In political geography, a border generally means the separation of national territories into two nation-states by drawing a line on the map. From the political perspective, borders are very clear, such as militarized construction of fences and walls. On the contrary, socio-economic and cultural aspects appear to be borderless. In reality, borders are closely connected and are reproduced by transnational reconfiguration. Change in land use is associated with changes in socio-ecological systems, and the border landscape can be understood as the complicated encounter between productivity landscapes and rule and landscape plasticity, which means the ability to adjust complicated land uses over time in response to local needs, state plans, and border possibilities.
The major goal of this fieldwork is to understand the typical cross-border interactions and examine how these interactions contribute to changes in the border landscape in the rapidly developing China-ASEAN border area.
Transnational labor migration in urban area (A case study of the Yinxiang factory)
The Yinxiang factory was established to manufacture motorcycles. A total of over 1,000 Myanmar laborers live and work at the factory. The local government in Ruili City, Dehong Dai and Jingpo Autonomous Prefecture, Yunnan Province, China requires that the percentage of Myanmar laborers hired to work in the factory should be less than 70% and local laborers should also be hired to avoid conflict because of the low price of Myanmar laborers. This factory was founded by a company from Chongqing Municipality, and occupies 124 hectares of land. All the Myanmar laborers have been trained and are responsible for their own tasks on the production line. Motorcycles are prepared for export and can be sold as an assembled unit or in separate component parts as an encasement. Myanmar is one of the major importing countries. According to my observations in Myanmar, there are lots of motorcycle repair shops, but still no factories producing motorcycles. Therefore, if Chinese factories move to Southeast Asian countries, and the laborers’ wages are almost same or competitive, will a significant number of Myanmar laborers migrate to China?

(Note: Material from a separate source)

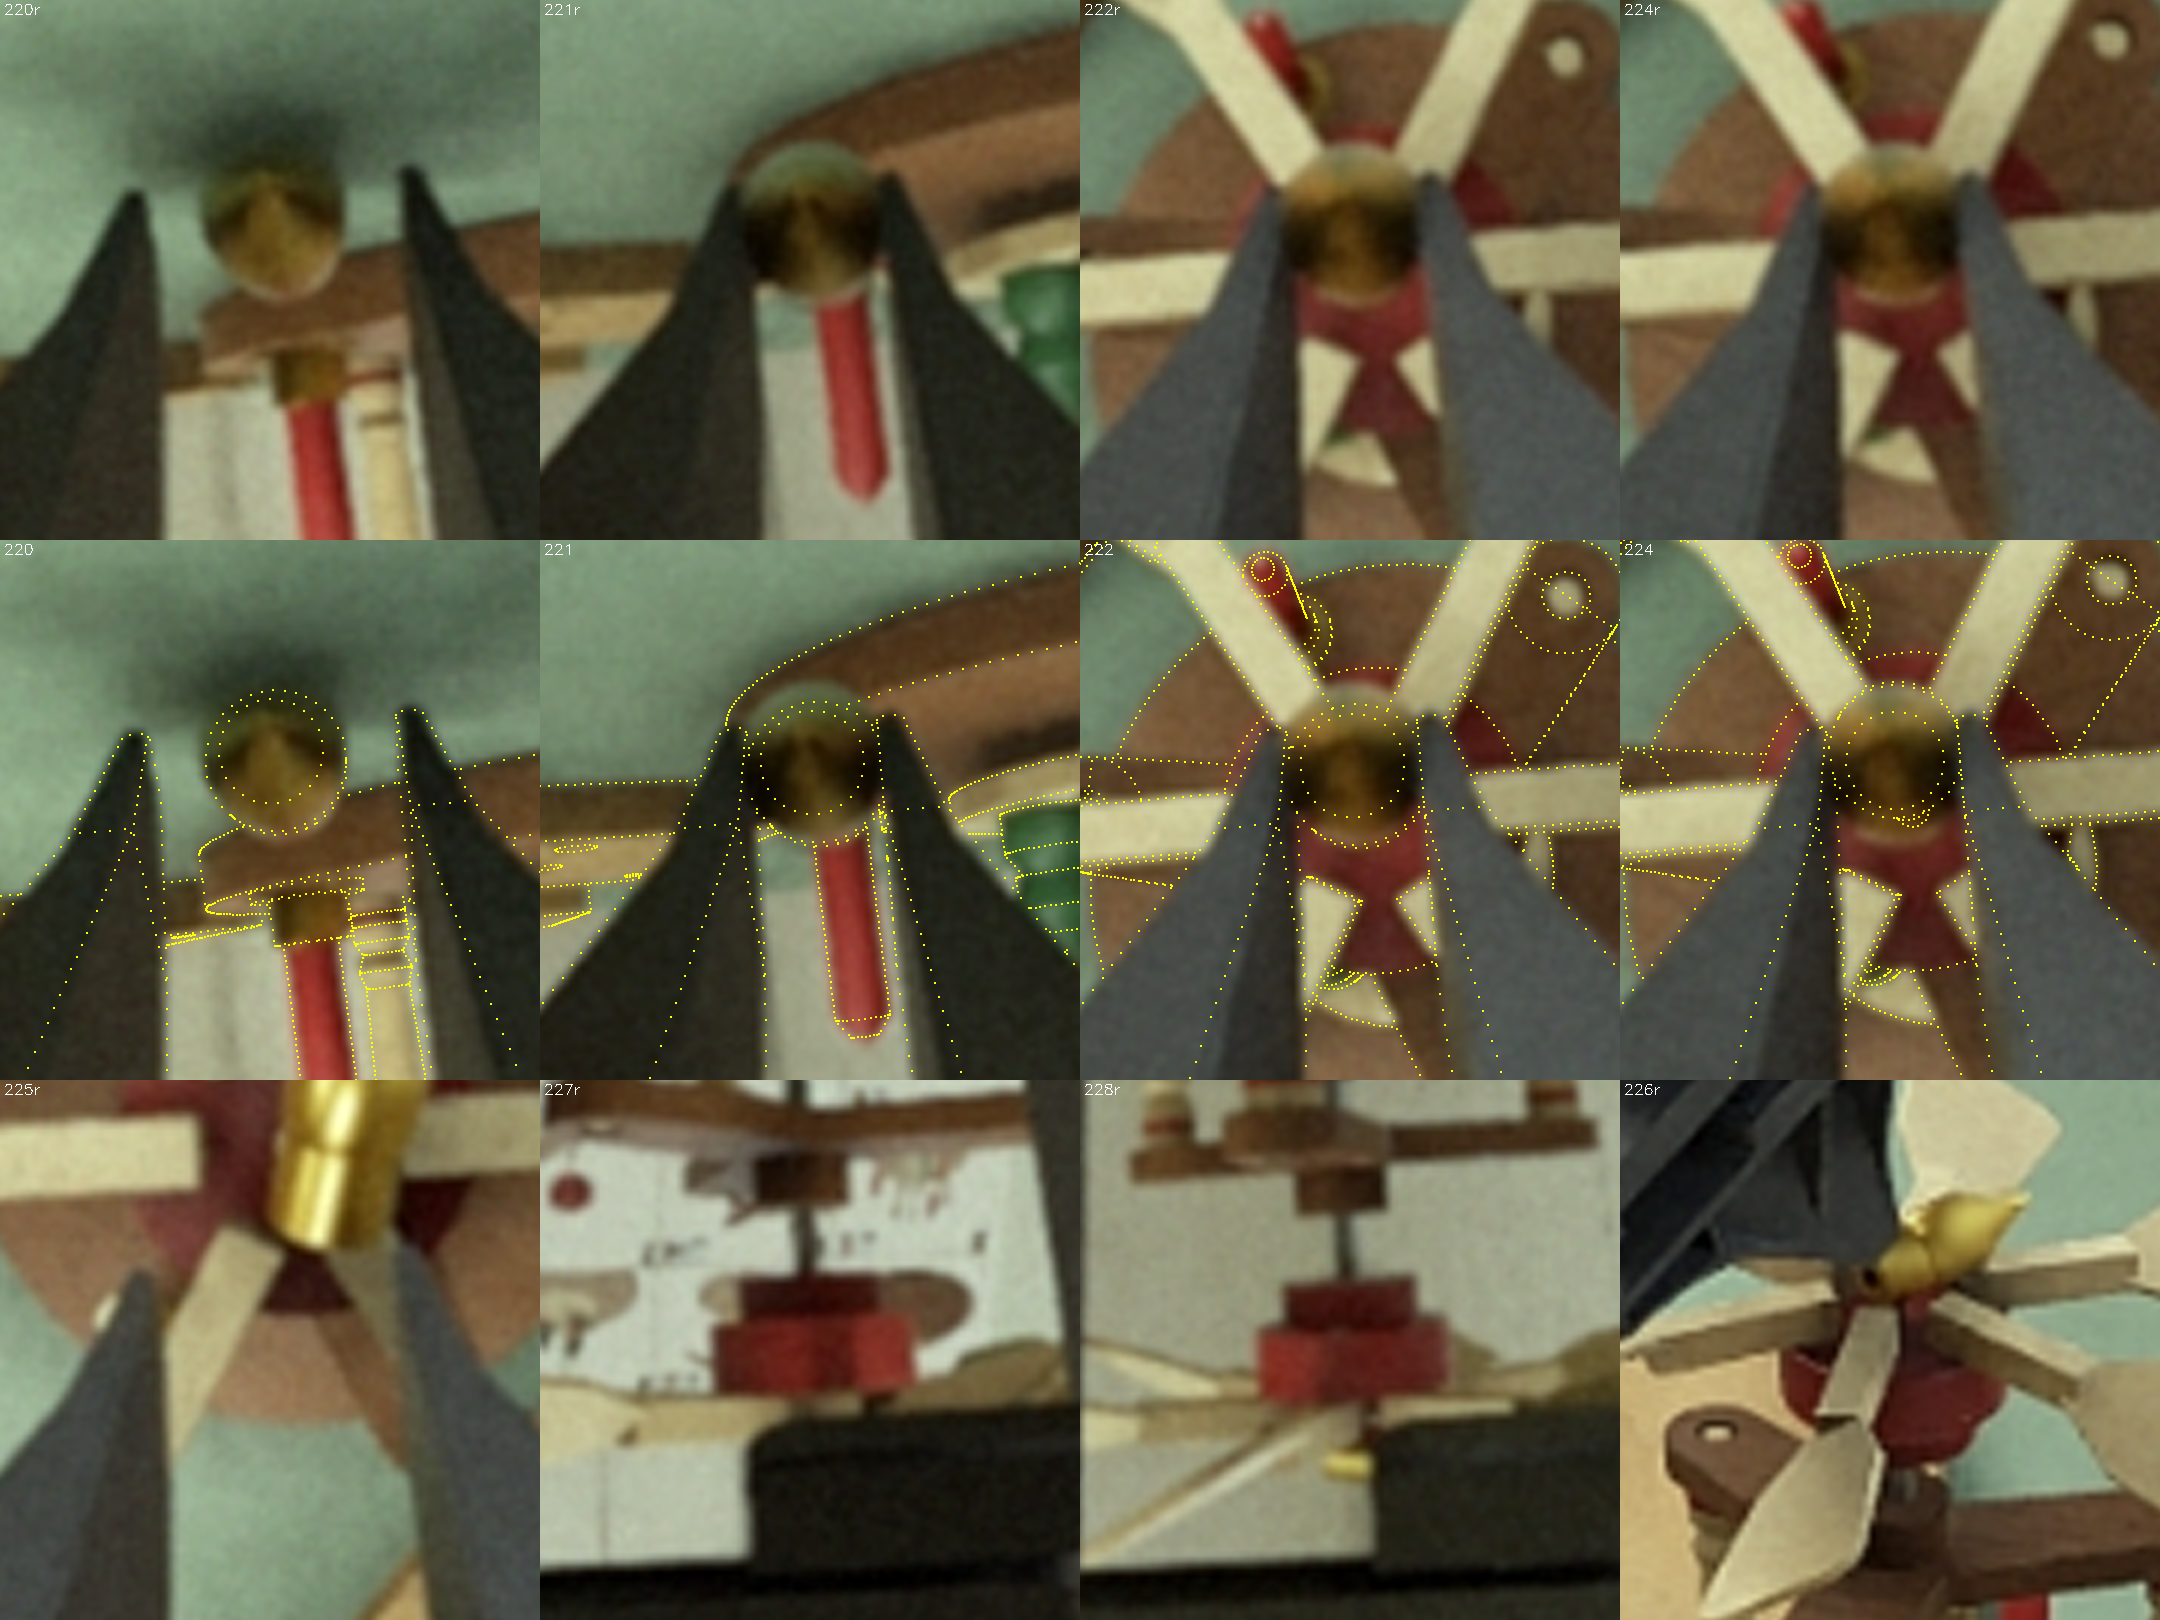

Transnational labor migration in rural areas (upland villages)
I identified a new phenomenon regarding land use in upland villages. In late 2017, one businessman from Baicheng City, Jilin Province (northeastern China), came to Myanmar to rent farmland from Jingpo and Han people for fruit cultivation using greenhouses. He hired some farmers from his hometown as agricultural production experts. They grow Physalis pubescens and Hami melons. Half of the rented farmland was first used to conduct experiments regarding fruit cultivation. If the area is suitable for cultivation of these fruits, growing will expand to all rented farmland (to date, half of the rented farmland is abandoned). I am surprised that they are able to cultivate fruits that are usually grown in northeastern China in this area. When the cash boom occurred, the investors mainly hired laborers from the Myanmar side of the border due to a cash crop boom.
Cross-border trade for fruit trade (Watermelon and musk melon)
There is a special area for trading in Muse, known as Muse 105th Mile Trading Zone. The Muse 105-mile Trading zone is a border trading zone that was opened in 2006. In 2013, fruits were mainly exported through Jiegao port. Northeast Gate, a Myanmar company comprised of 60 commission agencies, operates in the 105th Mile Trade Zone. Based on the results of interviews, we are able to ascertain how Myanmar producers (MP) transport goods to the trading zone and the management fee and tax payment procedures. With the help of the Myanmar Commission Agency (MCA), MP can contact the Chinese Commission Agency (CCA) and Chinese buyers (CB). The CCA transport CB from Wanding Town to the 105-mile zone and help them negotiate fruit prices with the MCC and MP by auction. Then, MP cross the border to Wanding Town for food inspection (CBs pay). After that, MP transport goods to the Changhe Company warehouse. There, Chinese trucks wait to re-load the fruit from Myanmar trucks. Finally, CB transport the fruit to inland China to sell on.
Based on my fieldwork, I understand how recent cross-border interactions are occurring and how these interactions contribute to the changes in the border landscape of the China-Myanmar border. In addition, I have obtained some useful information for my further study from the key informant interview. These findings will contribute to my PhD dissertation.